Это длинный текст. Пожалуйста, потерпите меня. Вопрос сводится к следующему: существует ли работоспособный алгоритм сортировки по основанию ?
предварительный
У меня есть огромное количество маленьких строк фиксированной длины, которые используют только буквы «A», «C», «G» и «T» (да, вы уже догадались: ДНК ), которые я хочу отсортировать.
На данный момент я использую, std::sort
который использует интросорт во всех распространенных реализациях STL . Это работает довольно хорошо. Тем не менее, я убежден, что радикальная сортировка идеально подходит для моей задачи и должна работать намного лучше на практике.
подробности
Я проверил это предположение с очень наивной реализацией и для относительно небольших входных данных (порядка 10000) это было правдой (ну, по крайней мере, более чем в два раза быстрее). Тем не менее, время выполнения ужасно ухудшается, когда размер проблемы становится больше ( N > 5 000 000).

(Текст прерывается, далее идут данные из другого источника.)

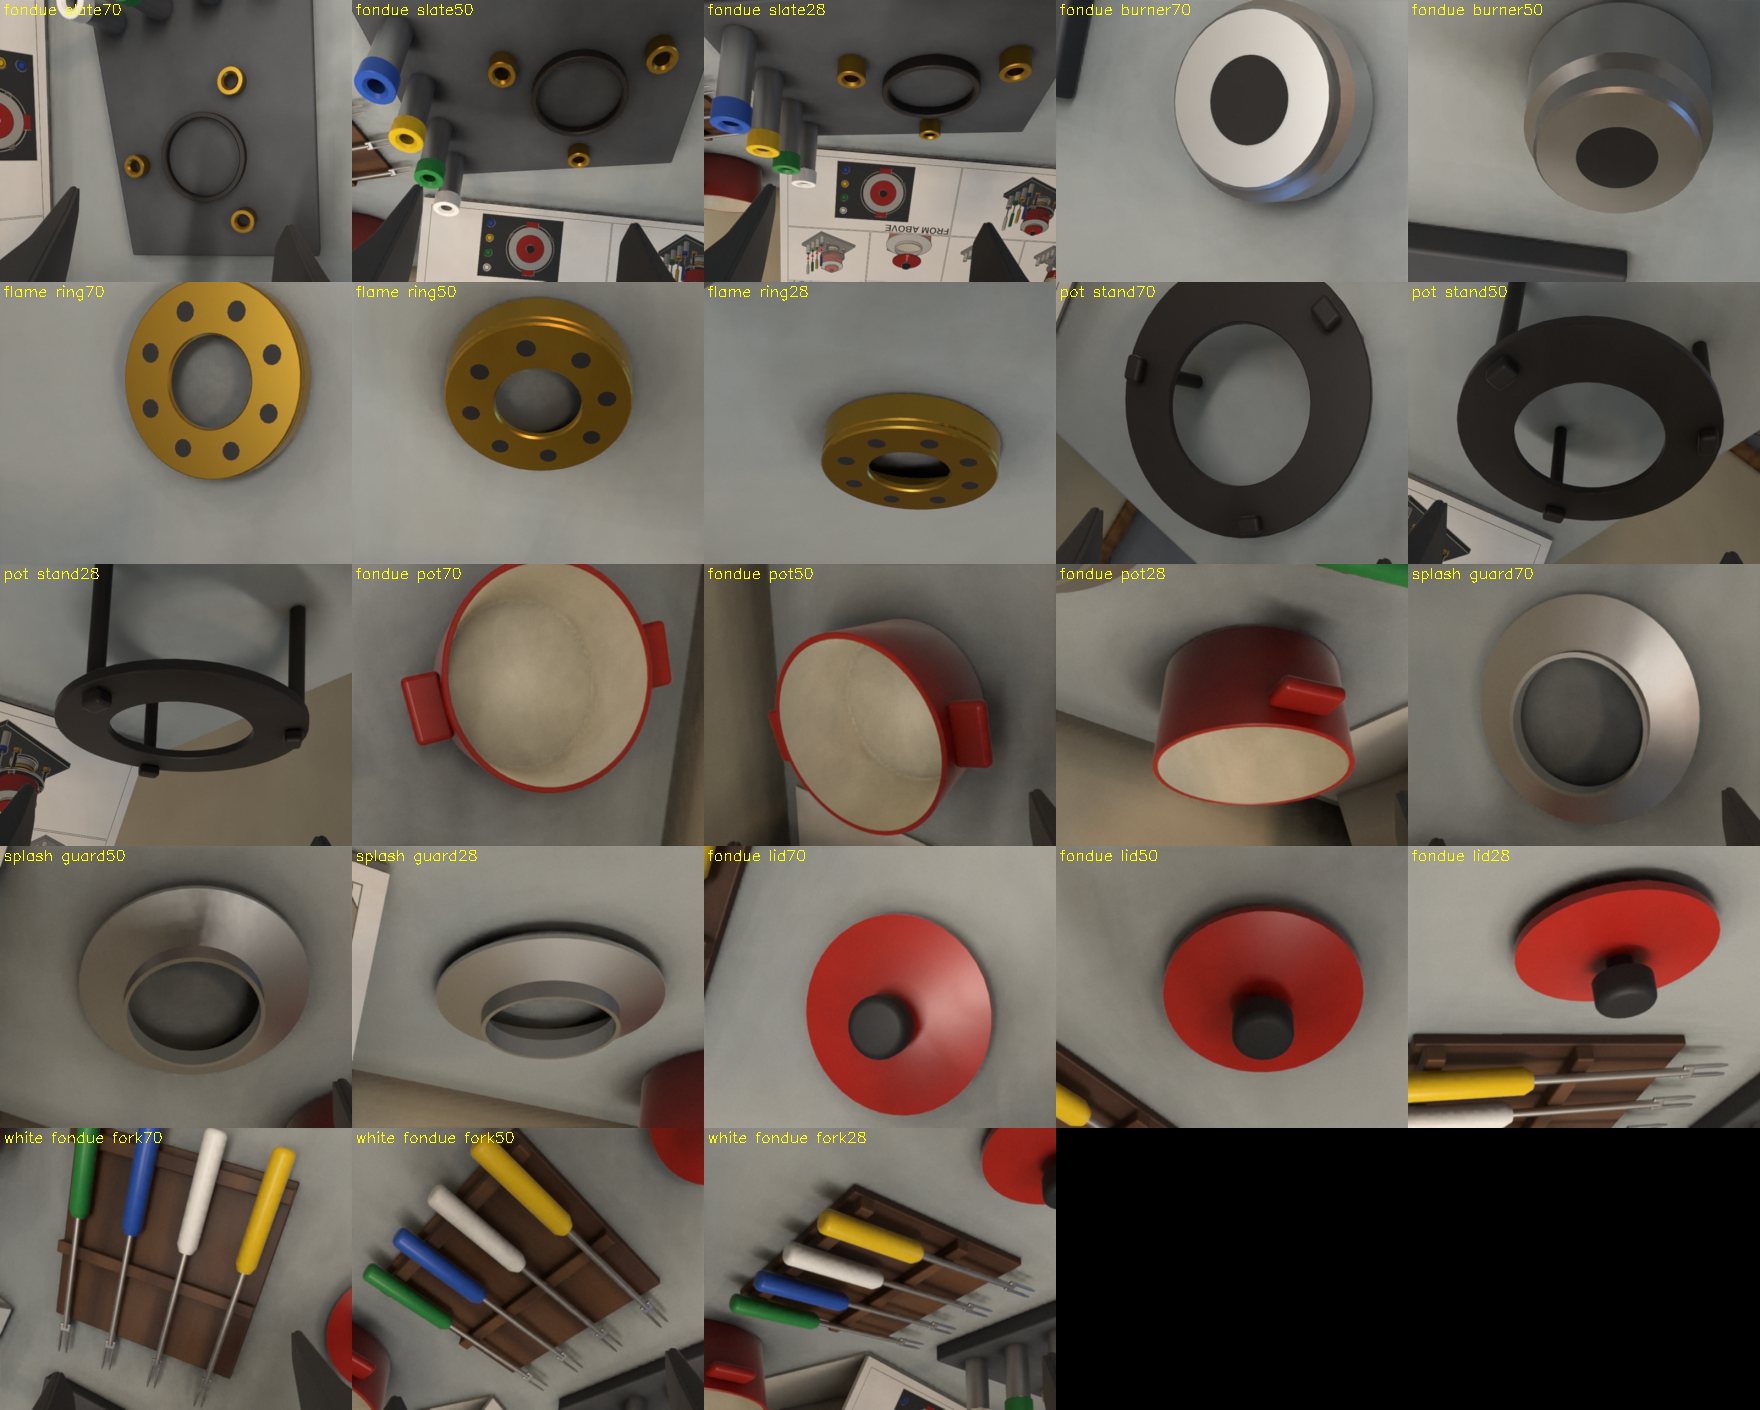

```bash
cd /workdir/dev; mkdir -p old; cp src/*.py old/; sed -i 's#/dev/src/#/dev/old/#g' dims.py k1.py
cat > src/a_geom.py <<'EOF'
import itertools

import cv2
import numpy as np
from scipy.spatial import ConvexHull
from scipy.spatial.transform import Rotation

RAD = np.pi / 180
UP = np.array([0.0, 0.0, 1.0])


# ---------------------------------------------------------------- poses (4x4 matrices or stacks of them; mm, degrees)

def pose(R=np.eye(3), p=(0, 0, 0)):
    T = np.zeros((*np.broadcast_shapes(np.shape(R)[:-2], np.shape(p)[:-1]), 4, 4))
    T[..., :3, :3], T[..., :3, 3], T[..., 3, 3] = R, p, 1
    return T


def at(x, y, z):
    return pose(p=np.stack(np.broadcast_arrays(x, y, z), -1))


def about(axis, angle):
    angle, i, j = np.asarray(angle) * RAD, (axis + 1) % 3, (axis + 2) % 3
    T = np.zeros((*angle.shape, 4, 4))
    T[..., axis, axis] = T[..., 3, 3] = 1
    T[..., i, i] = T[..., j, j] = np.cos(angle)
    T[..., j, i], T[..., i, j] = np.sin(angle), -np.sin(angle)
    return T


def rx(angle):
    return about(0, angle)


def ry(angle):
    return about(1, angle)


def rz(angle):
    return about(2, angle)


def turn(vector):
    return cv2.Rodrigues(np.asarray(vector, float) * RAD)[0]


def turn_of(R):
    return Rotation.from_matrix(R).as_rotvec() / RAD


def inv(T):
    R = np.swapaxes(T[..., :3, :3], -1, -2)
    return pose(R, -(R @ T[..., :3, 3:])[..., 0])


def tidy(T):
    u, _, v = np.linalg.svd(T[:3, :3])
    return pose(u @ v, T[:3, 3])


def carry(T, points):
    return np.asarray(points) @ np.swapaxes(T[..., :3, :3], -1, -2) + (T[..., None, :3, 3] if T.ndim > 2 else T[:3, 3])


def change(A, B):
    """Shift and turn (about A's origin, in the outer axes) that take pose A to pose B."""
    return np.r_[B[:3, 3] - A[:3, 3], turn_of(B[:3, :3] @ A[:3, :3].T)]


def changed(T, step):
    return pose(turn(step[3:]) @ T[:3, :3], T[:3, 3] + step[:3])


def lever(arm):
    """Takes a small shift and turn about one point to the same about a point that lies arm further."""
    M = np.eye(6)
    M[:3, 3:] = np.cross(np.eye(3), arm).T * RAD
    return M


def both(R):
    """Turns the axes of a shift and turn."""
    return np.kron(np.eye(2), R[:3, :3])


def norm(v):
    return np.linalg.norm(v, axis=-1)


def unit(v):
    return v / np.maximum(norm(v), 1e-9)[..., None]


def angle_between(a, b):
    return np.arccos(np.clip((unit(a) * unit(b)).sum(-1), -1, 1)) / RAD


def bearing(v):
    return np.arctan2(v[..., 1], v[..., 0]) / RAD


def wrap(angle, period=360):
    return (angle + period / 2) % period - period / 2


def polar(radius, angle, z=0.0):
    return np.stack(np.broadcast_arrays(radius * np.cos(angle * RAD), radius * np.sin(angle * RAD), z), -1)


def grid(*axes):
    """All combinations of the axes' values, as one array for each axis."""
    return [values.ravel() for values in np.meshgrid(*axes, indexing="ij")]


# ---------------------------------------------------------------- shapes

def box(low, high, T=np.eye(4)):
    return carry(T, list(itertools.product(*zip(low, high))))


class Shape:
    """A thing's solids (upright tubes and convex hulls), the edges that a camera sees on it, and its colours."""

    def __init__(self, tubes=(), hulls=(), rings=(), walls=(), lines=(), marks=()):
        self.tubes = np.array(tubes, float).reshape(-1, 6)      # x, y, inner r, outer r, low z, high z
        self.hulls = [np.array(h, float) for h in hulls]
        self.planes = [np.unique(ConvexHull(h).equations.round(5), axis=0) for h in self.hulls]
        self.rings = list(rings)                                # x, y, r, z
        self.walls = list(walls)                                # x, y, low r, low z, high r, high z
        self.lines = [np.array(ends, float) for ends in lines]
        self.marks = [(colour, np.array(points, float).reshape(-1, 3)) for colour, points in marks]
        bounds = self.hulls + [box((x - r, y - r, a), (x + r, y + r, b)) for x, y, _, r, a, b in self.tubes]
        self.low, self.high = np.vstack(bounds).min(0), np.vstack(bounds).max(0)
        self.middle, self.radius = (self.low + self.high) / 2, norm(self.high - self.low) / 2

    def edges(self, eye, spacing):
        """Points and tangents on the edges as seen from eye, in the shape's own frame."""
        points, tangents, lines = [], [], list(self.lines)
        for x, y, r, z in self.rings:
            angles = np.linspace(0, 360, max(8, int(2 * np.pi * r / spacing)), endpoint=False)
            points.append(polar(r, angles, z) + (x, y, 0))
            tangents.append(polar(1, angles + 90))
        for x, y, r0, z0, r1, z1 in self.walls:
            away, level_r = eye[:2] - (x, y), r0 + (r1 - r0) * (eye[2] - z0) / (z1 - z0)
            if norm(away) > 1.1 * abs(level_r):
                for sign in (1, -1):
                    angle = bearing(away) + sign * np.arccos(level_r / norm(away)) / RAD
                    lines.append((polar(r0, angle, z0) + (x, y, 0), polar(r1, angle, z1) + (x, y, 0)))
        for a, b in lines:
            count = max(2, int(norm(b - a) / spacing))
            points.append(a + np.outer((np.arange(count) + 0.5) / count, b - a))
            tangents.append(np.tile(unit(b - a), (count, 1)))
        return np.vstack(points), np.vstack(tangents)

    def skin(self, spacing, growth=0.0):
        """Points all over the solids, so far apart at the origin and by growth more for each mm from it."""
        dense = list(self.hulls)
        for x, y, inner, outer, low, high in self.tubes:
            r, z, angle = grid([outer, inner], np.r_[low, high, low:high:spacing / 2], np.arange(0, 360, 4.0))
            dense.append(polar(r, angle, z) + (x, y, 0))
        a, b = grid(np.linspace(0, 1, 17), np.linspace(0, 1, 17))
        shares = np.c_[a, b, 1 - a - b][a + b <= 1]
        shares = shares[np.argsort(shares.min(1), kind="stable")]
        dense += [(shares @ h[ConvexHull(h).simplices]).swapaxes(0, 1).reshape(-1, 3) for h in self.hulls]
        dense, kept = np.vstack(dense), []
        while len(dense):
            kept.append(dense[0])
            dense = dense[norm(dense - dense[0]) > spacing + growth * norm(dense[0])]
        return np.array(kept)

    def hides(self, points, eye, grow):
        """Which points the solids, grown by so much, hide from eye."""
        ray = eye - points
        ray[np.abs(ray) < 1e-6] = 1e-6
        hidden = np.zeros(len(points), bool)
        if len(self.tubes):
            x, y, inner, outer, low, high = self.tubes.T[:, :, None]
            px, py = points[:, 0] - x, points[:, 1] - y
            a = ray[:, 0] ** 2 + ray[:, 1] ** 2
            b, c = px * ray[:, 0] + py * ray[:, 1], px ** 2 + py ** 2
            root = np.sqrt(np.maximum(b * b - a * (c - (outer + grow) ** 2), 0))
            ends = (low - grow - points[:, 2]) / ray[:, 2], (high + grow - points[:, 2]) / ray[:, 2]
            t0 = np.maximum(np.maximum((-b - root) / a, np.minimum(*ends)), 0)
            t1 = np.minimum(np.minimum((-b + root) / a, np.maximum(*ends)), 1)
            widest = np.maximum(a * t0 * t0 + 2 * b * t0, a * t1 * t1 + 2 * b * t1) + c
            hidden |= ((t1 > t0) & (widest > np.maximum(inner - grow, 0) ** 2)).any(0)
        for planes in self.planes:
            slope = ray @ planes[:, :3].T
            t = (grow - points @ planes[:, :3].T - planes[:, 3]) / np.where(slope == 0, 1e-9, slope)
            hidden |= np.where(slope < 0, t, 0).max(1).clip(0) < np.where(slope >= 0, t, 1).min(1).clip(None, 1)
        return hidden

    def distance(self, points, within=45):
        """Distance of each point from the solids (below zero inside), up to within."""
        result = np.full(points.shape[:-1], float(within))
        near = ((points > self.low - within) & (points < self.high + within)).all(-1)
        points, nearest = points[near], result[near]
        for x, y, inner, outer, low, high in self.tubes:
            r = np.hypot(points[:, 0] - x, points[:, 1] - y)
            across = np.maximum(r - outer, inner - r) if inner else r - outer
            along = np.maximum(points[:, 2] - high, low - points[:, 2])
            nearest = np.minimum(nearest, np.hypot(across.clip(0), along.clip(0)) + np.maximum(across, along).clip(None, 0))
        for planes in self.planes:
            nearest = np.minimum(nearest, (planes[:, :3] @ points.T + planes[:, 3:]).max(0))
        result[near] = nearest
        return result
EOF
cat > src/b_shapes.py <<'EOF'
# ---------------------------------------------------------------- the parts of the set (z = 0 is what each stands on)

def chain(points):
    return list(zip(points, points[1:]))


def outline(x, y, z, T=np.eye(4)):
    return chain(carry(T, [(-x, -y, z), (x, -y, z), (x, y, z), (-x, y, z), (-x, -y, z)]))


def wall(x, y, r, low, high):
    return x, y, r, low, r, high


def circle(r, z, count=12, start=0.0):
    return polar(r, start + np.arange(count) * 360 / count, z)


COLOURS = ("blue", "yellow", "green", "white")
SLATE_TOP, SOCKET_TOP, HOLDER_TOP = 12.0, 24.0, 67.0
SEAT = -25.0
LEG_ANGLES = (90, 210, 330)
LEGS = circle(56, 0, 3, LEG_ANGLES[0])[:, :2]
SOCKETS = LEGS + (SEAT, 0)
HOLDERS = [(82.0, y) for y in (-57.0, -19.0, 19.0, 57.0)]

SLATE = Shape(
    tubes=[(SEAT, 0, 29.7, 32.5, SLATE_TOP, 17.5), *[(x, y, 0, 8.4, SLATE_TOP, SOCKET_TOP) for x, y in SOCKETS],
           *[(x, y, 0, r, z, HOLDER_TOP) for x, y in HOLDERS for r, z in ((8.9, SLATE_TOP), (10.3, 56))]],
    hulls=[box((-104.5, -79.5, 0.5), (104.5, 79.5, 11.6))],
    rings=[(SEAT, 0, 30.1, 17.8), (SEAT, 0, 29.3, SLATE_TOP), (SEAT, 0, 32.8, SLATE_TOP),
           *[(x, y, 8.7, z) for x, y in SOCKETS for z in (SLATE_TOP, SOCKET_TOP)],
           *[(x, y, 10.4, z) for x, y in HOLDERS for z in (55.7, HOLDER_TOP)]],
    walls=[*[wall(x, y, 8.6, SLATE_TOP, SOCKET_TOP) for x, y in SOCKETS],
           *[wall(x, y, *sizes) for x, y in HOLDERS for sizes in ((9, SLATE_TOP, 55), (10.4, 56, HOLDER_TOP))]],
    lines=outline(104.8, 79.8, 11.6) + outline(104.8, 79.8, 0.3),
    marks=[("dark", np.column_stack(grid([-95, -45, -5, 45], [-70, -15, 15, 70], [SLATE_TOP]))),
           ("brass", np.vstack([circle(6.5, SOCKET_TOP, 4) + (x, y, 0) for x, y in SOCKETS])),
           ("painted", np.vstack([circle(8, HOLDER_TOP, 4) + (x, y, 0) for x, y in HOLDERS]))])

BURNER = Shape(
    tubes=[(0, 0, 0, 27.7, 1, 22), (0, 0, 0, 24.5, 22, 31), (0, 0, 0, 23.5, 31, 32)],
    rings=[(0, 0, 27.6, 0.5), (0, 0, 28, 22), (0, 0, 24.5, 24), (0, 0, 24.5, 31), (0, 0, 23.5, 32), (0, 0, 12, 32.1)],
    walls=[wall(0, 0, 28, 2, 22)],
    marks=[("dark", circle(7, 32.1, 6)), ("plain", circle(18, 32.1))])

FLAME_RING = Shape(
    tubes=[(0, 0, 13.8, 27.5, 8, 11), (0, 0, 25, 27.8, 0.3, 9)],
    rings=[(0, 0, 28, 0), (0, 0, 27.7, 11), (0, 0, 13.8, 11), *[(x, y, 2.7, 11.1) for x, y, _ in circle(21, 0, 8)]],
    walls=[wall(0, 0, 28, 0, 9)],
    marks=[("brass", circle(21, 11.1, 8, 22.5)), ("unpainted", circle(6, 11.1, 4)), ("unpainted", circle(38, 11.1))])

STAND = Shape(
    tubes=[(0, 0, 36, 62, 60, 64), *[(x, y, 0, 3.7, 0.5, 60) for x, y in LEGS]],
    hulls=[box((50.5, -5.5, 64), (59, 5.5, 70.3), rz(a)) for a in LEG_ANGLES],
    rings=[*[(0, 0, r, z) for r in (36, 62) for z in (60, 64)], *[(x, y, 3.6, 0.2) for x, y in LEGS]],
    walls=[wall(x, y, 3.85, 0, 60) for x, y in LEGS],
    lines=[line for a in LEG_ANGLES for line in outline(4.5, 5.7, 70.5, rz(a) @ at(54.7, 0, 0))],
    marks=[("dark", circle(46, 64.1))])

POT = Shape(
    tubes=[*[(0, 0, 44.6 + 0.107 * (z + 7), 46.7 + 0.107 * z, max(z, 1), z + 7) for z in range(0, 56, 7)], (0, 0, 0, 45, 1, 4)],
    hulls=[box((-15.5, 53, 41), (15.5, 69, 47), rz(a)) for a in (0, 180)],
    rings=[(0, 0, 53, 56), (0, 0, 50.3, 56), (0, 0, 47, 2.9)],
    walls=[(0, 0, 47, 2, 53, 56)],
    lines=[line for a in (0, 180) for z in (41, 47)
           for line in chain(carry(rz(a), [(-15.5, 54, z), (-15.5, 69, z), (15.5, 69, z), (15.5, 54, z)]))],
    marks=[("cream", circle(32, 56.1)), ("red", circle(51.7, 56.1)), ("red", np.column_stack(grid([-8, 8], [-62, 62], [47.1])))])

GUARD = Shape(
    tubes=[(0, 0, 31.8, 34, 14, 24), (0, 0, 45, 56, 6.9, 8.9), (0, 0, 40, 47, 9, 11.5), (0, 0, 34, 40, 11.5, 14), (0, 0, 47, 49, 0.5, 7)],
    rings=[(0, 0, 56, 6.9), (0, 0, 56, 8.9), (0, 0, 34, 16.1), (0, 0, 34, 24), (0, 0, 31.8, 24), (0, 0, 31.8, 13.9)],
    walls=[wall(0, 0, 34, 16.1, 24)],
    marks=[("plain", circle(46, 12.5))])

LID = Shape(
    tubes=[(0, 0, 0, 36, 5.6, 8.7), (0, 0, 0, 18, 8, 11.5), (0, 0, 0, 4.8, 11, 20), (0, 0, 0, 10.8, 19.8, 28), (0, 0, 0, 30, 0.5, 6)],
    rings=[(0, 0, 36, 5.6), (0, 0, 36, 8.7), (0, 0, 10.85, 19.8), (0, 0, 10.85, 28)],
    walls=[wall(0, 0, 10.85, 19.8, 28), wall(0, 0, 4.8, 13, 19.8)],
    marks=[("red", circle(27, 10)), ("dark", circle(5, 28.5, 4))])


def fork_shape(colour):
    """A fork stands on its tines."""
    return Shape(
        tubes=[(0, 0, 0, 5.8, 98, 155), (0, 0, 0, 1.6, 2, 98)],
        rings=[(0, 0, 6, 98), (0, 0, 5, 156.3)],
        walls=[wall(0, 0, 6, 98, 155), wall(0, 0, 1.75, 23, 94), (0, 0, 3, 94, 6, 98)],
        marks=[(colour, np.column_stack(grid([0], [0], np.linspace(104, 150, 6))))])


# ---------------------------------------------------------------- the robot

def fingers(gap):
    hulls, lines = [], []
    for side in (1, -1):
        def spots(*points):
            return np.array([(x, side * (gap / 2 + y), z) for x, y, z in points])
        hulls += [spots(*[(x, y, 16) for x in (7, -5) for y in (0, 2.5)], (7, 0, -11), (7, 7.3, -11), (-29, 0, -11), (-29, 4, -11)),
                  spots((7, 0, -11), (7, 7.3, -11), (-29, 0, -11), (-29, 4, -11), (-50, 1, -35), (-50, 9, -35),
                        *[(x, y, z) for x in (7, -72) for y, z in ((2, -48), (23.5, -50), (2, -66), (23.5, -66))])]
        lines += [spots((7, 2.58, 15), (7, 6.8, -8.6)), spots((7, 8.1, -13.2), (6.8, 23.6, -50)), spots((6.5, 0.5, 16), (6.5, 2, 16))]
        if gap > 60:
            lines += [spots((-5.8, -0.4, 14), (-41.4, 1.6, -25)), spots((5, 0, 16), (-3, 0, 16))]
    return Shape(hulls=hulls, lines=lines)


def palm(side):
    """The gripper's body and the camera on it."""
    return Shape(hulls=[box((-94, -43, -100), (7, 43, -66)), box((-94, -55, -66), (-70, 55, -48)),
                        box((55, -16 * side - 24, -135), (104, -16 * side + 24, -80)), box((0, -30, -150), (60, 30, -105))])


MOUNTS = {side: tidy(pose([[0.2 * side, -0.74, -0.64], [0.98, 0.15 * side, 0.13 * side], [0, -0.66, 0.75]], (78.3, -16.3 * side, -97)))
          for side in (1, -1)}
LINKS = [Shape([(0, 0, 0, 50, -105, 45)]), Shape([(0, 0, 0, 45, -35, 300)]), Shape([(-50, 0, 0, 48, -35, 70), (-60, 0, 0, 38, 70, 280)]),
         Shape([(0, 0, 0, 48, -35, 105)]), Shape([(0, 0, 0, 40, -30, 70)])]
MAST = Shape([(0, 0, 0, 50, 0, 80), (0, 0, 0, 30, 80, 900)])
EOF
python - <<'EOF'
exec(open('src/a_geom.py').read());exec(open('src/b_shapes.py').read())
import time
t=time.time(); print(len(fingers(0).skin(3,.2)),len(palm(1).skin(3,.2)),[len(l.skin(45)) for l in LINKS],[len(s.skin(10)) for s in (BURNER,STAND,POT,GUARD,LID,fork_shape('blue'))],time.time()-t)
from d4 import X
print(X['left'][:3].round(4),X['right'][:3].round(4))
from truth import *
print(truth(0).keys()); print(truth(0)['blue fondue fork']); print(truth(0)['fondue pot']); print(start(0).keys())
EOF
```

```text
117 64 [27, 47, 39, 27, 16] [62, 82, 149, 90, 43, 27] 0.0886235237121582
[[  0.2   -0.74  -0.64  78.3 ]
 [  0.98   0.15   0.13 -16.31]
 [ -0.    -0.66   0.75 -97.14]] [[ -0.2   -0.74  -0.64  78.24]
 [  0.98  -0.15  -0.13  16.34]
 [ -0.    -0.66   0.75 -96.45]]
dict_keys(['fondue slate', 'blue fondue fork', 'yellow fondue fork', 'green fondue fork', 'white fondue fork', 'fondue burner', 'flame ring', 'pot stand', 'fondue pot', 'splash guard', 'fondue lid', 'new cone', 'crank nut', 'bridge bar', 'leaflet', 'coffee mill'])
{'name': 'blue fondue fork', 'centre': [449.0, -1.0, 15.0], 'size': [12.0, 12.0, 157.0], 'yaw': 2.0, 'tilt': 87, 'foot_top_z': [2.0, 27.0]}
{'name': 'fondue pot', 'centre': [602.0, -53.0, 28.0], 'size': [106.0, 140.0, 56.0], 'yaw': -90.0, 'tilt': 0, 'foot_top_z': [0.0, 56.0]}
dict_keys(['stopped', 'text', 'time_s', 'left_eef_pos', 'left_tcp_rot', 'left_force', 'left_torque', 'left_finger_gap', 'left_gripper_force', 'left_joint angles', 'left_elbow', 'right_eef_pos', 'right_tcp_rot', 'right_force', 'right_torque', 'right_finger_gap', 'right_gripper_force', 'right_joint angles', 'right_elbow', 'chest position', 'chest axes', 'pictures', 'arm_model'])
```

Причина очевидна: радикальная сортировка требует копирования всех данных (на самом деле, не раз в моей наивной реализации). Это означает, что я поместил ~ 4 ГиБ в мою основную память, что, очевидно, снижает производительность. Даже если это не так, я не могу позволить себе использовать столько памяти, поскольку размеры проблем на самом деле становятся еще больше.
Случаи использования
В идеале этот алгоритм должен работать с любой длиной строки от 2 до 100, для ДНК, а также для ДНК5 (которая допускает дополнительный подстановочный знак «N»), или даже для ДНК с кодами неоднозначности IUPAC (в результате получается 16 различных значений). Тем не менее, я понимаю, что все эти случаи не могут быть покрыты, поэтому я доволен любым улучшением скорости, которое я получаю. Код может динамически решать, какой алгоритм отправить.
Исследовательская работа
К сожалению, статья в Википедии о радикальной сортировке бесполезна. Раздел о варианте на месте - полная чушь. Раздел NIST-DADS для сортировки по основанию почти отсутствует. Есть многообещающая статья под названием « Эффективная адаптивная сортировка по месту нахождения радиксов», в которой описывается алгоритм «MSL». К сожалению, эта статья тоже разочаровывает.
В частности, есть следующие вещи.
Во-первых, алгоритм содержит несколько ошибок и оставляет много необъяснимых. В частности, он не детализирует рекурсивный вызов (я просто предполагаю, что он увеличивает или уменьшает некоторый указатель для вычисления текущих значений сдвига и маски). Также он использует функции dest_group
и dest_address
не дает определения. Я не вижу, как реализовать это эффективно (то есть в O (1); по крайней мере dest_address
, не тривиально).
Наконец, что не менее важно, алгоритм достигает на месте путем замены индексов массива элементами внутри входного массива. Это очевидно работает только на числовых массивах. Мне нужно использовать его на строки. Конечно, я мог бы просто прокрутить строгую типизацию и продолжить, предполагая, что память будет терпеть мое хранение индекса там, где он не принадлежит. Но это работает только до тех пор, пока я могу втиснуть свои строки в 32-битную память (при условии, что 32-битные целые числа). Это всего 16 символов (на данный момент давайте игнорируем 16> log (5 000 000)).
Другая статья одного из авторов не дает точного описания вообще, но она дает время выполнения MSL как сублинейное, что совершенно неверно.
Напомним : есть ли надежда найти работающую эталонную реализацию или, по крайней мере, хороший псевдокод / описание работающей радикальной сортировки на месте, которая работает со строками ДНК?